Couchée sur l’accoudoir du divan, ma machine à ronronner se secoue, créant autour d’elle un nuage gris allergénique. Elle se réinstalle, les pattes sous son corps. Elle me regarde fixement comme si elle voulait m’attaquer, mais les ronronnements repartent de plus belle. 

La vue de ma fenêtre, juste derrière elle, me rappelle celle d’une maison où plus personne n’habite. Il y avait un autre chat, seulement un qui m’est maintenant inconnu. « Te rappelles-tu le bruit des voitures, les phares rouges, l’intersection au bout de la rue et le parc dans la pénombre ? », me demande la bête. « Te rappelles-tu que tu dormais rarement, là-bas ? » Je détourne les yeux de son regard perçant. Elle a raison. Je fixais les murs bleus d’une chambre de petite-fille jusqu’à l’épuisement, les yeux mouillés, couchée dans des draps d’enfant poussiéreux.

            « Nuage. C’était le nom de ton chat. » 

Si ça se trouve, Nuage vit encore, quelque part, chez une vieille dame folle aux chats, heureuse qu’un parent irresponsable ait décidé de s’en départir.
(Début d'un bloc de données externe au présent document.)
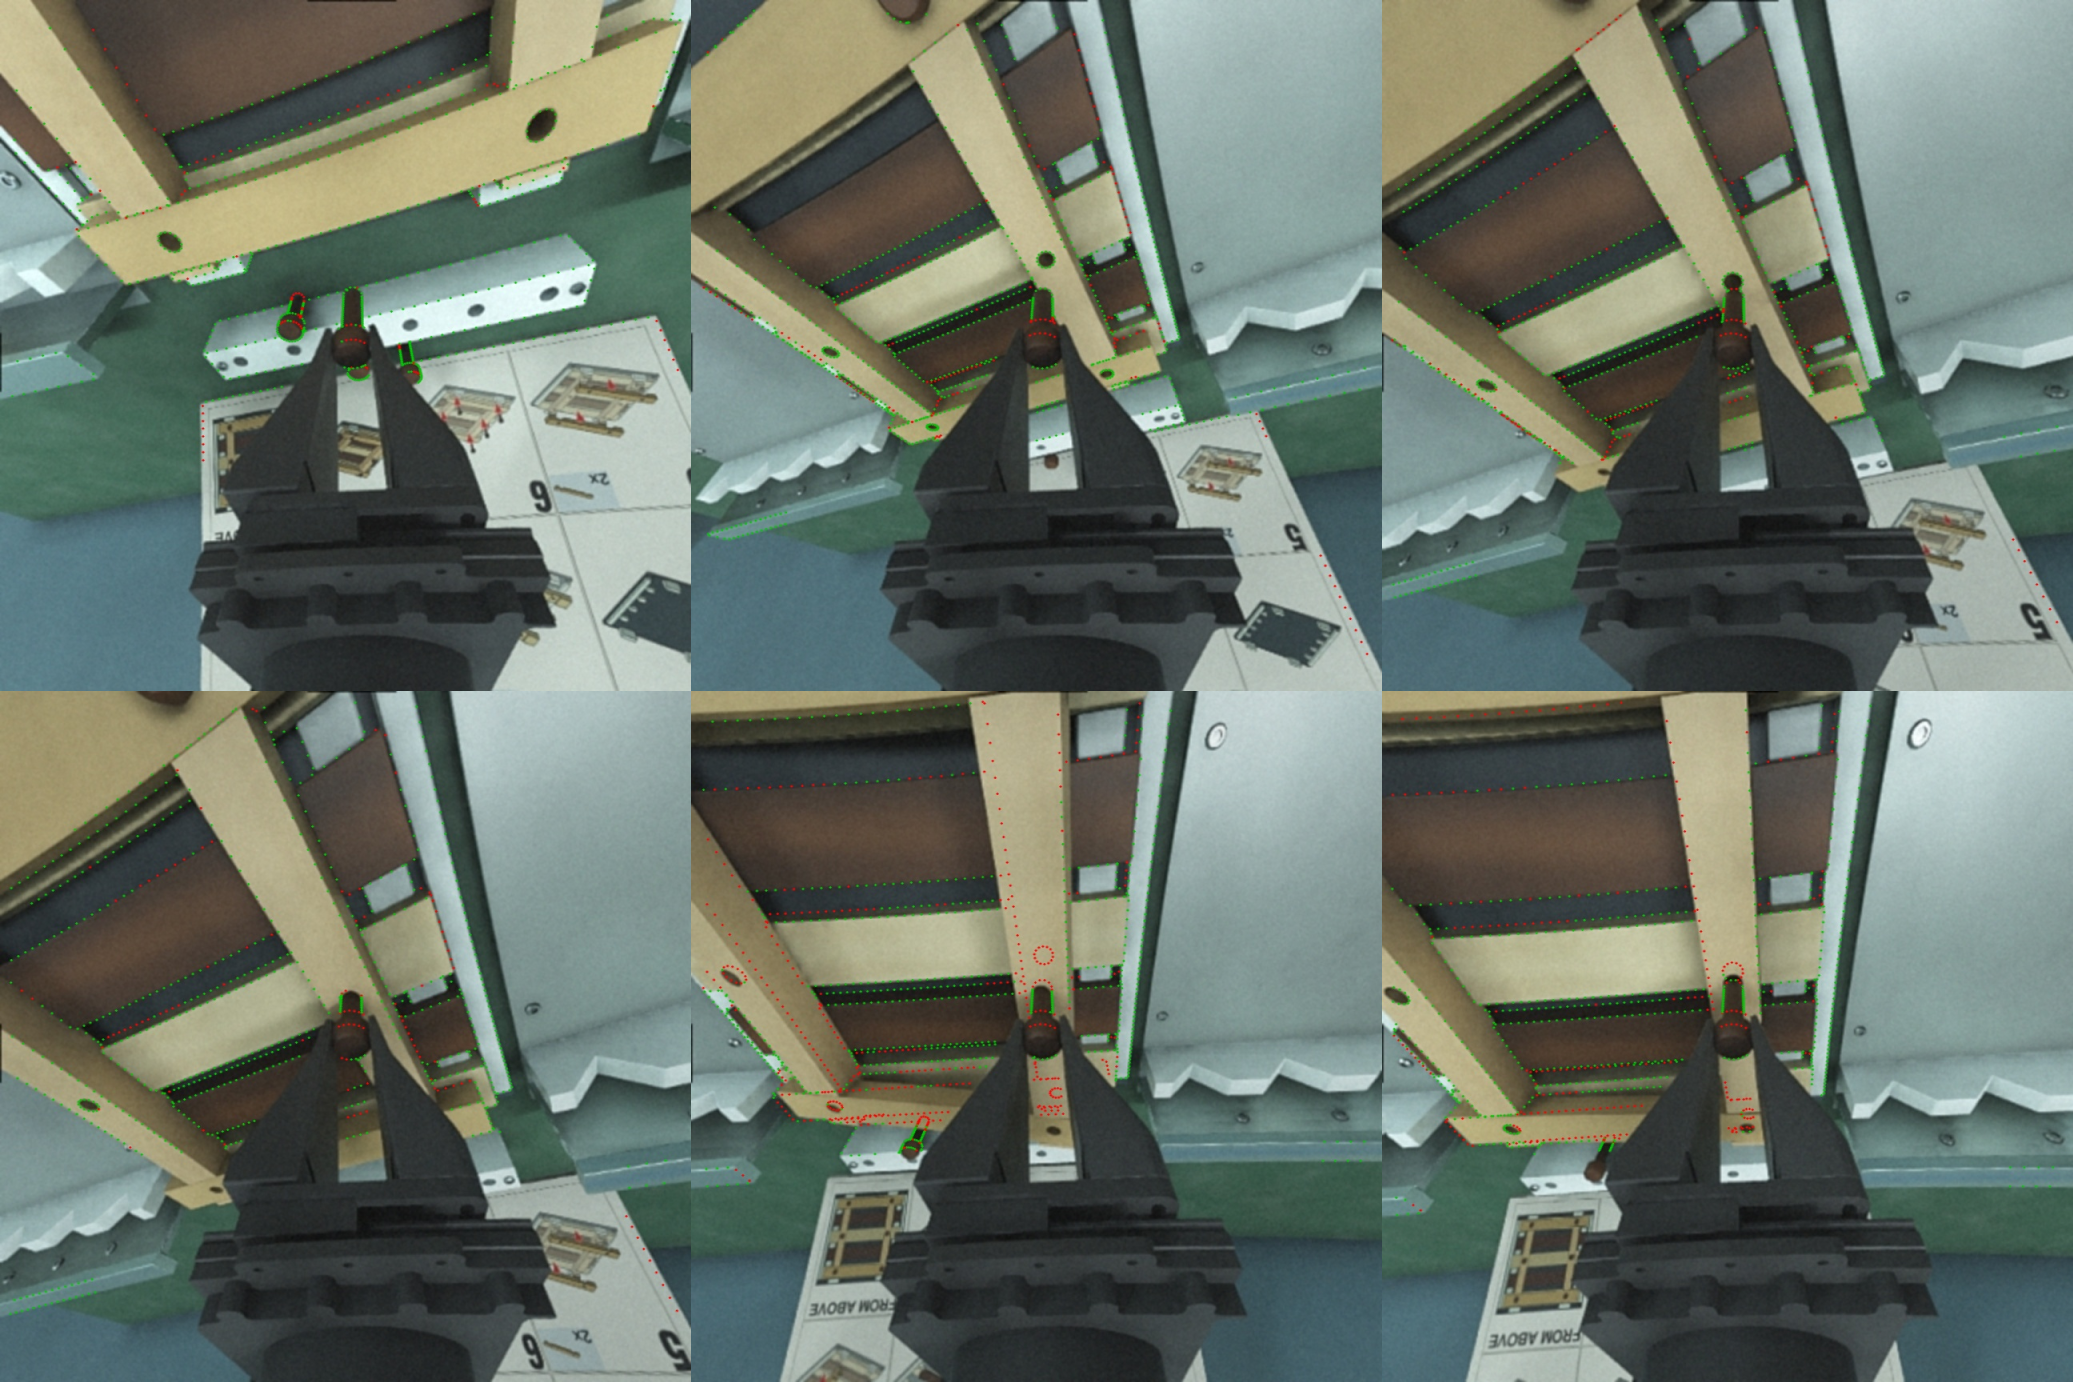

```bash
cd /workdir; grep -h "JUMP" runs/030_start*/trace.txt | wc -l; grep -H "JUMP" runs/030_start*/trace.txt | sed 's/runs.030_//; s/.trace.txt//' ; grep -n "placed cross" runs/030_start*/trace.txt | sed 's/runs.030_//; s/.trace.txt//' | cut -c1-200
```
Ou bien, Nuage ne vit plus, sinon dans la tête de sa maîtresse et dans le cœur d’une petite fille. Je n’ai que des morceaux de souvenirs qui me rappellent que Nuage faisait naufrage sur mon oreiller toutes les nuits. Qu’il était blanc et gris, de là son nom. Ma chatte me regarde. Elle ne ronronne plus. Elle a les sourcils froncés et me regarde avec colère. Elle me dit : « Tu sais, j’ai peut-être un sale caractère, mais je viens, moi aussi, faire naufrage sur ton oreiller toutes les nuits. Chaque soir, lorsque tu t’endors, tu me parles de Nuage et je m’endors moi aussi. »

 

Chez moi, tout est gris. 

Les rêves.

Le chat.

Les tapis.

 

J’ai même le cœur rabougri.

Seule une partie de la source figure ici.